“Reino Unido pede à ONU ação contra Síria
O Reino Unido pediu ontem o aval do Conselho de Segurança da ONU para uma intervenção militar na Síria. Foi o passo mais concreto para uma ação contra o regime do ditador Bashar al-Assad, acusado de usar armas químicas contra a população de seu próprio país na semana passada.”
Intervenção nada mais é do que uma forma de guerra na qual duas partes já estão em confronto e uma terceira parte intervém a favor de uma das duas partes ou como parte neutra para separá-las.
Nas últimas duas décadas vários cientistas políticos e juristas passaram a desenvolver doutrinas que dizem que, embora a soberania do Estado seja fundamental nas relações internacionais, ela pode (e deve) ser desrespeitada quando for a intervenção para a proteção de direitos humanos dos habitantes daquele país tornar-se necessária. Assim como há a legítima defesa de terceiro em direito penal, há a intervenção humanitária em direito internacional público.
Tais teorias ganharam repercussão, mas não são novas. A ideia de invasões para libertar povos oprimidos sempre existiu e foi usada inúmeras vezes ao longo da história para ganhar apoio das populações locais ou evitar confronto com outros Estados que apoiavam o governo que sofre o ataque externo.
É o mesmo argumento usado no Iraque no início da década passada ou na ex-Iugoslávia na década de 1990.
Além disso, o que é uma intervenção legítima e o que é uma intervenção ilegítima, no fundo, é resultado do distanciamento histórico e alinhamentos ideológicos, quase sempre determinado pelo condicionamento cultural imposto pelo vencedor da guerra. As cruzadas (feitas para salvar as almas perdidas no Oriente Médio durante a Idade Média) é até hoje vista como algo legítimo por quem enviou seus cruzados, enquanto as populações muçulmanas que sofreram a invasão até hoje usam o termo ‘cruzados’ como algo negativo (o termo é frequentemente usado, por exemplo, nos discursos de membros do Talibã). O uso de bombas atômicas contra populações civis no Japão é bem menos controversa do que o uso de armas químicas contra populações civis na Primeira Guerra. É o que os historiadores se referem como 'a história dos vencedores'. Novamente, há pouca novidade nesse ponto.
Onde as coisas de fato mudaram nas últimas seis décadas é que a ONU (e especialmente seu Conselho de Segurança) passaram a funcionar como um instrumento de legalização das intervenções. As resoluções do Conselho de Segurança passaram a servir como base legal para justificar uma intervenção.

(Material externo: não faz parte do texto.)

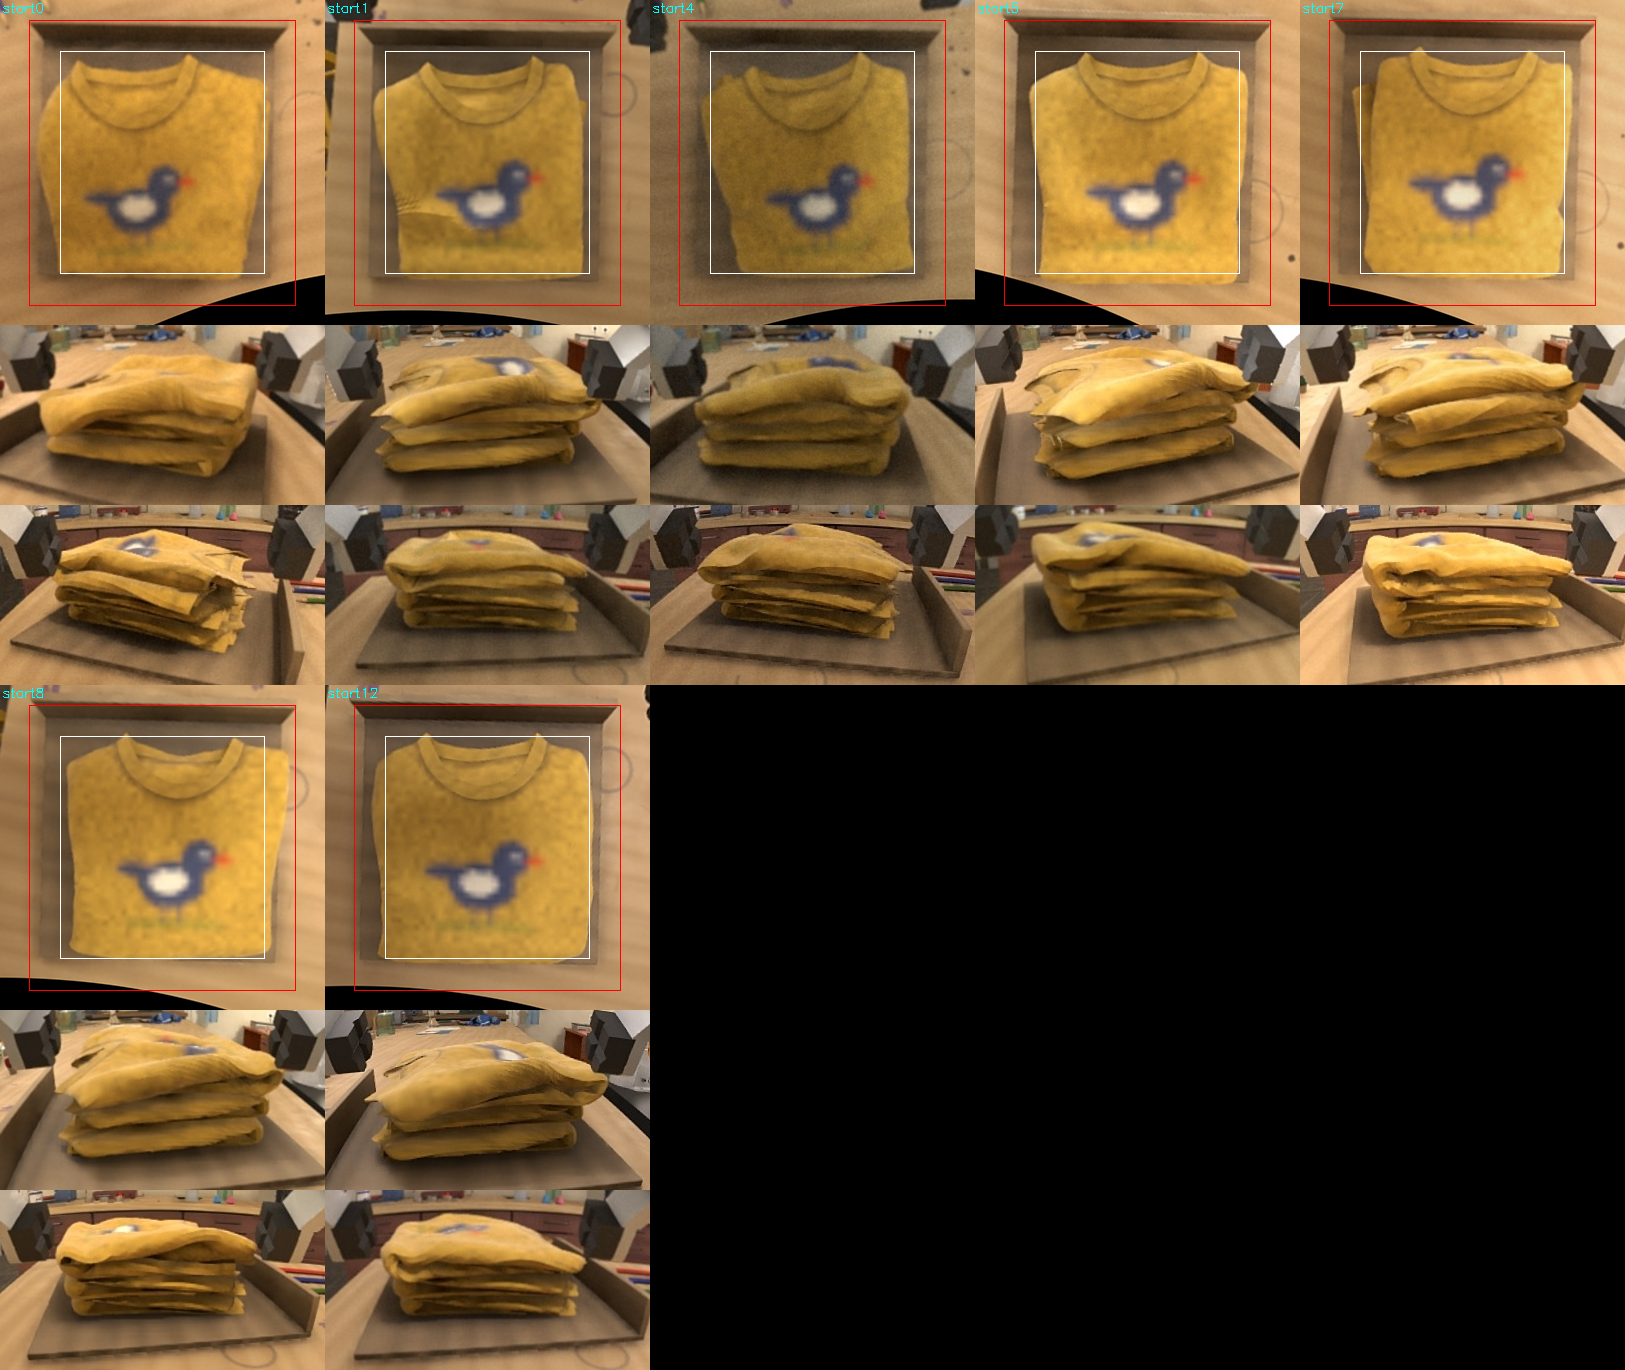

A ideia é que, através de tal legalização, legitimamos (tornamos moral) a intervenção.
O problema é que nem tudo que é legal é legítimo e nem tudo que é legítimo é legal. Pior: a existência de um não acarreta necessariamente o outro. Isso é comum em direito interno (pense nos debates entorno da eutanásia, pena de morte e aborto, por exemplo). Mas torna-se particularmente delicado em direito internacional porque a ONU representa Estados e não suas populações (basta lembrar que a Síria e a Coreia do Norte votam na ONU, mas isso não quer dizer que suas populações sejam representadas por tais votos). Além disso, nem todo Estado é Estado membro da ONU. A Fifa (sim, a do futebol) têm mais países membros (209) do que a ONU, por exemplo.
Se isso já não bastasse, o Conselho de Segurança não representa todos os países (há apenas 15 assentos para 193 países), e apenas cinco de seus membros (EUA, Rússia, China, Inglaterra e França) têm poder de veto, ou seja, de fato decidem. E esses cinco países não estão lá porque têm populações maiores (a Índia, por exemplo, tem população maior do que quatro dos cinco membros somados), ou são melhores democracias (os países nórdicos são democracias mais estabelecidas do que todos os membros permanentes). Estão lá porque lideraram o lado vitorioso da Segunda Guerra Mundial e desenvolveram armas nucleares antes de outras nações. Logo, uma resolução que autorize uma intervenção não confere automaticamente legitimidade a tal intervenção. Ao menos não do ponto de vista democrático (um ser humano, um voto).
Tampouco a falta de uma resolução retira tal legitimidade.
O que ela faz é evitar uma potencial escalada do conflito. Ao conseguir o apoio (ou ao evitar a oposição) dos cincos países com assento permanente, evita-se que esses países – que são aqueles com maior capacidade militar, que realmente têm poder de guerrear em qualquer lugar do planeta, e que têm maior influência econômica e militar sobre outros países – sejam contrariados, evitando, assim que esses cinco se encontrem em lados opostos em uma mesma guerra.
Nesse aspecto, a única legitimidade conferida por uma resolução da ONU é em relação à imoralidade de uma terceira guerra de escala global cujas consequências ninguém pode prever. Mas isso não torna uma guerra mais ou menos moral: apenas menos arriscada.